Current Fed Governor Michael Barr has warned that a similar historical pattern is emerging as the Trump administration pursues an aggressive banking deregulation agenda, including the gutting of the Consumer Financial Protection Bureau and weakening of other financial guardrails implemented after the 2008 crisis.
Doug Duncan, former chief economist at Fannie Mae from 2009 to 2025, called Greenspan’s “unique insights into the damage inflation does to businesses and households” a perspective that “he alone among modern central bankers held due to his experience as a private business forecaster early in his career.”
Greenspan famously said during a Federal Open Market Committee meeting in 1996 that the appropriate level for inflation was 0% — if measured correctly.
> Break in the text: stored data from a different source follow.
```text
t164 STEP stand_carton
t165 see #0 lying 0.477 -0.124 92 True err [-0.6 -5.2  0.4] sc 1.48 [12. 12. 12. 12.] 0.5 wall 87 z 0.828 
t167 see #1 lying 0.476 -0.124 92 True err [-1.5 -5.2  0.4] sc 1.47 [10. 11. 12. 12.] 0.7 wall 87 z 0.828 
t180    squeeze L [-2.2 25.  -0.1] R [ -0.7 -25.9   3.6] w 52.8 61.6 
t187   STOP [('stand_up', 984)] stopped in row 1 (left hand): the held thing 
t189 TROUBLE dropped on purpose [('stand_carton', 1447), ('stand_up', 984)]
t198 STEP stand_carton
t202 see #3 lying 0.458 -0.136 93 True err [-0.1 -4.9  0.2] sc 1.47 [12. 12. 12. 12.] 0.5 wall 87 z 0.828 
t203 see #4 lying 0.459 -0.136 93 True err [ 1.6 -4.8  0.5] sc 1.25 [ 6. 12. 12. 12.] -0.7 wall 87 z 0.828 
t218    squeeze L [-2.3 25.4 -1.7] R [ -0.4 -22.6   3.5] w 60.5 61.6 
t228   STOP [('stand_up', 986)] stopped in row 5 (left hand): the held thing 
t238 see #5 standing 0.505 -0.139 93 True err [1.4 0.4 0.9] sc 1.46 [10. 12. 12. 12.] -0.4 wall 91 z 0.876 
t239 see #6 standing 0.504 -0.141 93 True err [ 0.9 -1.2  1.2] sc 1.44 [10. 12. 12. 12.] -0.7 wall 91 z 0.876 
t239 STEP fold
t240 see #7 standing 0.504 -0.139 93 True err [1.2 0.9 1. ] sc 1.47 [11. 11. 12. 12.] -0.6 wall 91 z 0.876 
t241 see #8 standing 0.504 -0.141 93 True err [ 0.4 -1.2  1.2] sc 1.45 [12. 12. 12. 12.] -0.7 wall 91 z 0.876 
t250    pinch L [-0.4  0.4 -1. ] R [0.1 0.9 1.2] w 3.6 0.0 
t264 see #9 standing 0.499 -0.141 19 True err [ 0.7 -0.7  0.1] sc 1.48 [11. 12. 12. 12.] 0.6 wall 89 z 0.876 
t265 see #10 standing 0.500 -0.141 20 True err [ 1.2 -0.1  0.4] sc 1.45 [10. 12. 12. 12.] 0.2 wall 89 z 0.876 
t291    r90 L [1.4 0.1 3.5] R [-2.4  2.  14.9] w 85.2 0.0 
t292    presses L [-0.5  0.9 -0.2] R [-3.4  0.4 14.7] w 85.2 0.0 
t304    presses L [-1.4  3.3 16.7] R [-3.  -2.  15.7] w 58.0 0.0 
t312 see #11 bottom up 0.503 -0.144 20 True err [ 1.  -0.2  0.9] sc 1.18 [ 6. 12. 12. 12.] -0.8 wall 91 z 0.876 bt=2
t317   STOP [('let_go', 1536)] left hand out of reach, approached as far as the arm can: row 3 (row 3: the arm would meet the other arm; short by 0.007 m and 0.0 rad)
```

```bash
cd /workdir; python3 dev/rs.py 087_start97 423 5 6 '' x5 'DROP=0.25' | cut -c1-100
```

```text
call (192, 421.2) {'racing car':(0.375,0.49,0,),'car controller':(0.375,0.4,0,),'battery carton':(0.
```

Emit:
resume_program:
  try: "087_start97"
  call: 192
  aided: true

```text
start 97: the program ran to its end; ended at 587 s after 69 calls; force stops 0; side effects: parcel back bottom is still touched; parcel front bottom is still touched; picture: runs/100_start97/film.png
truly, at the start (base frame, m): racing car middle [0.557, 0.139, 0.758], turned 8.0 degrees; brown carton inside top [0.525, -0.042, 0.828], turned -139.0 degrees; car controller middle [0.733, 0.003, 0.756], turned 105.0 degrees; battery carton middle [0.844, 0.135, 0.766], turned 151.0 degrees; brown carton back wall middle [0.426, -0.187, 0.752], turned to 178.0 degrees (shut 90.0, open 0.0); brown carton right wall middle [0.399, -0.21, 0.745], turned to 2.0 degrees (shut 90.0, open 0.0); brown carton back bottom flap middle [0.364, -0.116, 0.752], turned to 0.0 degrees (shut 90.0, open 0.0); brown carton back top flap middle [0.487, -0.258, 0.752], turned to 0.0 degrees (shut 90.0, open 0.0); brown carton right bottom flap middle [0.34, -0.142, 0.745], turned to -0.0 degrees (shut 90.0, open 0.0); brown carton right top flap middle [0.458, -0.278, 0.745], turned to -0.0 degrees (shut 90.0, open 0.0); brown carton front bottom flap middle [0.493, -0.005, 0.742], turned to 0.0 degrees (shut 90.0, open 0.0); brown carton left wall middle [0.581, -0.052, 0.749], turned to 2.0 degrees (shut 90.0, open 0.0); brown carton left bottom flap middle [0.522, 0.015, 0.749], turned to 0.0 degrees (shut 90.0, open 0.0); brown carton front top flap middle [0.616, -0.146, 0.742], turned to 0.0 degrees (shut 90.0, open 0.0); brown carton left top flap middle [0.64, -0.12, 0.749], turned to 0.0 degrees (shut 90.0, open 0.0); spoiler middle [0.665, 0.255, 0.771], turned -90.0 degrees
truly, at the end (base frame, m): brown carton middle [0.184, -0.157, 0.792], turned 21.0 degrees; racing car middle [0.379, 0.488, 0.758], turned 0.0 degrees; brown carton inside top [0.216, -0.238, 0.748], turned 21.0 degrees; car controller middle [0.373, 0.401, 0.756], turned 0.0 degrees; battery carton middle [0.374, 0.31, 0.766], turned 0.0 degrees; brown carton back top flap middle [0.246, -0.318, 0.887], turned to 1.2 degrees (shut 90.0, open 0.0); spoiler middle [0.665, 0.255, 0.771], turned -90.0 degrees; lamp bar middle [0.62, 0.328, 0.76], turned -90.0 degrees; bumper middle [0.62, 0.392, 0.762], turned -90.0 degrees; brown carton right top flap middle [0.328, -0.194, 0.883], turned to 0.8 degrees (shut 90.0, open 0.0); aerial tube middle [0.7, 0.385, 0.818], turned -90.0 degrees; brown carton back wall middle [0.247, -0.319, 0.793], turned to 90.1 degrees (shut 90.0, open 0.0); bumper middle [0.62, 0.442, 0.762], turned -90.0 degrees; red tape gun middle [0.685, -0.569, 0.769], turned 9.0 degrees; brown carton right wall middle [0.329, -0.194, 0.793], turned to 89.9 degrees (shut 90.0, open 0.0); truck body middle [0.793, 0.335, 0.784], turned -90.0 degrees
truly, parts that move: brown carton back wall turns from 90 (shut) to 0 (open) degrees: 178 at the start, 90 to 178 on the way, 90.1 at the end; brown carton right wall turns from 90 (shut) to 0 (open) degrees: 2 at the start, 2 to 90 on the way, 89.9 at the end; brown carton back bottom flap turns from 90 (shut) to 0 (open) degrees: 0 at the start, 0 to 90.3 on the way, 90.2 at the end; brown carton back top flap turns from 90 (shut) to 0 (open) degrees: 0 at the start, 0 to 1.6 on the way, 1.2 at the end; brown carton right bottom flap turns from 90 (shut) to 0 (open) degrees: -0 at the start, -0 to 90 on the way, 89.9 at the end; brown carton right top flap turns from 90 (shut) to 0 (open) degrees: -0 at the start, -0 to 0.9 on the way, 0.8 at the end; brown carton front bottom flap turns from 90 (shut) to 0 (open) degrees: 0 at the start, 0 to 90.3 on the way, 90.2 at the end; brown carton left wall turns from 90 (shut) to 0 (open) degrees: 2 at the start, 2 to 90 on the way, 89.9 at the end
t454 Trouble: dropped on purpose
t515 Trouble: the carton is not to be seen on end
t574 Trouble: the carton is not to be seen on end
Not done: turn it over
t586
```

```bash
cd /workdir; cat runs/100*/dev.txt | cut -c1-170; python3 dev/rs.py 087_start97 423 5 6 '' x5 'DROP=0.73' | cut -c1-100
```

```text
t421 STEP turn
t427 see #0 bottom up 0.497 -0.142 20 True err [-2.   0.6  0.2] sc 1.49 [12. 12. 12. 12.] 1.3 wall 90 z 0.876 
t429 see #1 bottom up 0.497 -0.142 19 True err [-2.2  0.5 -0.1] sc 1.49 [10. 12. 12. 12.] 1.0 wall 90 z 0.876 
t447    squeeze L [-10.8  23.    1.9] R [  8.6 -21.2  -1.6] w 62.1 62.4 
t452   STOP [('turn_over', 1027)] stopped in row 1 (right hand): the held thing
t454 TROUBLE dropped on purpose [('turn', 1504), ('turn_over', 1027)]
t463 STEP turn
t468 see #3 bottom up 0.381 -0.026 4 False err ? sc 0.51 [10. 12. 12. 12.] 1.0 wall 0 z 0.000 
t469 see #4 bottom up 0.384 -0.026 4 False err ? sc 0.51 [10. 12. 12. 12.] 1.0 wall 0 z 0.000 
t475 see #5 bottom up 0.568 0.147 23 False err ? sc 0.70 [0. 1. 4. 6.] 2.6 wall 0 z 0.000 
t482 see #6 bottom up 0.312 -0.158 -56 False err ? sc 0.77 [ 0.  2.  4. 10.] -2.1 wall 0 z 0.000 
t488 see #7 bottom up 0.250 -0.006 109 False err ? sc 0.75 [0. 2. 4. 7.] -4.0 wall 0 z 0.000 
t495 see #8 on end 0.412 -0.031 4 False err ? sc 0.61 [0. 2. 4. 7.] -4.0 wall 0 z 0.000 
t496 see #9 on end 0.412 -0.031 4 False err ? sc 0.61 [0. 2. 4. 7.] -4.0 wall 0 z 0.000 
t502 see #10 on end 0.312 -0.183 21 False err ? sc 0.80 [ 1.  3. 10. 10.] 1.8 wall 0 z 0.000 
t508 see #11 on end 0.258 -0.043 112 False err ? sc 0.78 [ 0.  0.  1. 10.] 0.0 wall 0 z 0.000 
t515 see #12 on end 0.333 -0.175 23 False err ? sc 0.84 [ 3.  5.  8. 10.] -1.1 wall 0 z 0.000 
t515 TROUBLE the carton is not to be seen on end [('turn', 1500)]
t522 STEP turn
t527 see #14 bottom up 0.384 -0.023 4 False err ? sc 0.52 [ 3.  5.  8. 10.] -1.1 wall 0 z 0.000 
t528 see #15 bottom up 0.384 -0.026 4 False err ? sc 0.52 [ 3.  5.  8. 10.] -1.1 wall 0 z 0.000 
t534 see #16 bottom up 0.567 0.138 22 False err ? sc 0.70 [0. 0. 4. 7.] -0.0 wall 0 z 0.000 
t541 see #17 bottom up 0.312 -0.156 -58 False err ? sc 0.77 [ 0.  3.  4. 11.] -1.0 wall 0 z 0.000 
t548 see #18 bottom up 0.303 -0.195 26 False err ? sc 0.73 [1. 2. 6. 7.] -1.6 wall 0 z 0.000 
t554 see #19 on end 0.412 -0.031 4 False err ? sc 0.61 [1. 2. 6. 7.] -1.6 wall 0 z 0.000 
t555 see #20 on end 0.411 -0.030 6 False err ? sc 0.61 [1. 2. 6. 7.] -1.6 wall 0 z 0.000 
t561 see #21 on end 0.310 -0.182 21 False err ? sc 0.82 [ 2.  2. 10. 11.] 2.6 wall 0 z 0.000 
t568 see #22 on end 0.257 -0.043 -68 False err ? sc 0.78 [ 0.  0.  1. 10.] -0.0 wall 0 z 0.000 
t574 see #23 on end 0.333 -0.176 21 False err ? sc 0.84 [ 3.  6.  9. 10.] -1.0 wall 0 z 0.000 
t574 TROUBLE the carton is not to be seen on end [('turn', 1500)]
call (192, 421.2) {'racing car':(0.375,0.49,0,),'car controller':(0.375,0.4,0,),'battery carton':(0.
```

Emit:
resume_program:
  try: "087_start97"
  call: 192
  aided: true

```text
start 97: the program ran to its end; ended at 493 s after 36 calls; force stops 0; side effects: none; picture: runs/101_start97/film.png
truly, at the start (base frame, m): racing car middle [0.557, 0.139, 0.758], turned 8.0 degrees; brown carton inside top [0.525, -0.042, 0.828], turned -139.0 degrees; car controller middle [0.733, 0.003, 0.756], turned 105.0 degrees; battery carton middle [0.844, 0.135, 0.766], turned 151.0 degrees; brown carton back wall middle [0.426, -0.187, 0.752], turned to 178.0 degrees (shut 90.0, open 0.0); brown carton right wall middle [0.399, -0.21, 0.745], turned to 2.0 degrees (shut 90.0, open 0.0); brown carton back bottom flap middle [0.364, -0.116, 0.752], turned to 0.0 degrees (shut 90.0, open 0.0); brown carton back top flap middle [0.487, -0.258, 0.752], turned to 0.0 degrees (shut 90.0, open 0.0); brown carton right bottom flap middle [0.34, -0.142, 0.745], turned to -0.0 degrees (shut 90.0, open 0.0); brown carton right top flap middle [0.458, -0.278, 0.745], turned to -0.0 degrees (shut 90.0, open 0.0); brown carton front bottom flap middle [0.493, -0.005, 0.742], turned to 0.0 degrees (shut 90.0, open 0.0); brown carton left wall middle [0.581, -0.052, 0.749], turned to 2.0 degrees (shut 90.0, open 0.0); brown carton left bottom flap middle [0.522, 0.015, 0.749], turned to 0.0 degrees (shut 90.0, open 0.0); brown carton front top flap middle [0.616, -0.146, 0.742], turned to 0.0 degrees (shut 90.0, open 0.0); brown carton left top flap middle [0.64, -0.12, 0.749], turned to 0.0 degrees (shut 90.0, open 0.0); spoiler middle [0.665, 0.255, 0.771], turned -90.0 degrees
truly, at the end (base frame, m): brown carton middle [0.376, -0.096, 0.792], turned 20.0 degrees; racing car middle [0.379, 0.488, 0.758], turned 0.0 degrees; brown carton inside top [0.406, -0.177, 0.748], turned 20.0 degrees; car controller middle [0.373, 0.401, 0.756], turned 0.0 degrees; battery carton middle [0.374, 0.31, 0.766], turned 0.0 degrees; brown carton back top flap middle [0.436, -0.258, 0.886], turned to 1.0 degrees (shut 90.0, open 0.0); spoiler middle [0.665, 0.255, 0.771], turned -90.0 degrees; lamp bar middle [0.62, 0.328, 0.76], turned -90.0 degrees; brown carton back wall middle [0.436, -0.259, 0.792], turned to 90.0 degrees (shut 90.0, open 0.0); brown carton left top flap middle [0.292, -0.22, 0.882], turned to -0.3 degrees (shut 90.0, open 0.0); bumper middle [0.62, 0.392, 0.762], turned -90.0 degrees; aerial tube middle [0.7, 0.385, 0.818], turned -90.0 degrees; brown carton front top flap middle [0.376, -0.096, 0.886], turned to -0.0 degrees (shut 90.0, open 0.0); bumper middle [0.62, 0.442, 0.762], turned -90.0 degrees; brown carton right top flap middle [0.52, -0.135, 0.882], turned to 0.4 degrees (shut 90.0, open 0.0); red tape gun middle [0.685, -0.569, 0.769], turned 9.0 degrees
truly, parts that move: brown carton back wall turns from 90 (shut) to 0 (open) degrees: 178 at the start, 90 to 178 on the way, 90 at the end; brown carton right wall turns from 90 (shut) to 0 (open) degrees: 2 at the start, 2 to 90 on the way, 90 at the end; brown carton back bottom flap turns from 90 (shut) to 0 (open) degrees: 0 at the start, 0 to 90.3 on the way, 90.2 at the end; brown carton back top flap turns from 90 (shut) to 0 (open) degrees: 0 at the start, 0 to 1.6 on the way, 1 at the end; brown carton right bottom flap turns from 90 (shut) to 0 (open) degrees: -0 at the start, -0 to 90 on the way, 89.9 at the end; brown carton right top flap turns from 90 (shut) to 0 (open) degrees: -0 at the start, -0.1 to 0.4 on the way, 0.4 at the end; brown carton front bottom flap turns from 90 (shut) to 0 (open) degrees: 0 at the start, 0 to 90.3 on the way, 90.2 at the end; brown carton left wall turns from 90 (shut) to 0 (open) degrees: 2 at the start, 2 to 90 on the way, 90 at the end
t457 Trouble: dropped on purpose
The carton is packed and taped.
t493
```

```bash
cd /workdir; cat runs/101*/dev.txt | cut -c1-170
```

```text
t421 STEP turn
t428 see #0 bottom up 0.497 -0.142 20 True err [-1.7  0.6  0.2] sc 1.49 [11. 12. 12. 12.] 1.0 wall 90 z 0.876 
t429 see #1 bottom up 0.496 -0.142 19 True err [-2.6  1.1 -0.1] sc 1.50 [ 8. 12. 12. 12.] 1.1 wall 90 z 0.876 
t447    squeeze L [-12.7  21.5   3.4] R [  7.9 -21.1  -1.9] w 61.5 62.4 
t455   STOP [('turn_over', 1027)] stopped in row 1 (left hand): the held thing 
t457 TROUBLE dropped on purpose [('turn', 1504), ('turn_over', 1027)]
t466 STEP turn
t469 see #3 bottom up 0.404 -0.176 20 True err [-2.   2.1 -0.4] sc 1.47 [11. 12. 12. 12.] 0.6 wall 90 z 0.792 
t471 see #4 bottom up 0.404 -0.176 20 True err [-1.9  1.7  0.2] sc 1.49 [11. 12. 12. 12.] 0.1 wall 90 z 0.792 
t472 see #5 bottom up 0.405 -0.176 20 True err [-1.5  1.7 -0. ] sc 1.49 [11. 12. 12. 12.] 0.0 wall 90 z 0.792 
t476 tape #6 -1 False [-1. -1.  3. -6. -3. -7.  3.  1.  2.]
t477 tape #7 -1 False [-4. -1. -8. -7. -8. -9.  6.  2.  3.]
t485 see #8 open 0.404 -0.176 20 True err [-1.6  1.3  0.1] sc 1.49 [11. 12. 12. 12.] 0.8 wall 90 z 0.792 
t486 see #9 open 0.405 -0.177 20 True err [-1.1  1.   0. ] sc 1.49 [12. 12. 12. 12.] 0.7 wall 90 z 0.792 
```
By 2012, Greenspan’s successor, Ben Bernanke, had formally made the Fed’s inflation target 2% on an annualized basis.
“The irony of his reputation being sullied by his trust in markets and the resulting Great Financial Crisis is that none of the rest of the huge financial market regulatory apparatus detected the oncoming crisis either and the apparatus grew in spite of its failure,” said Duncan, reflecting on Greenspan’s policy impact in remarks shared with Scotsman Guide.
Assessing Greenspan’s “enduring legacy,” current New York Fed President John Williams released a statement praising his “dedication to the institution, the field of economics and public service,” which he believes “continues to inspire generations of central bankers.”
Donald Kohn, who served as vice chair of the Fed from 2006 to 2010, shared a personal anecdote in commentary published Monday by the Brookings Institution.
“We were reminiscing during a recent visit at his home, and Alan summed it up with, ‘We had fun, didn’t we, Don,’” Kohn wrote. “Yes, Alan, we had fun — maybe as only a couple of policy nerds would define that word. And his ‘fun’ enriched policymaking and economic analysis in the U.S. and around the world.”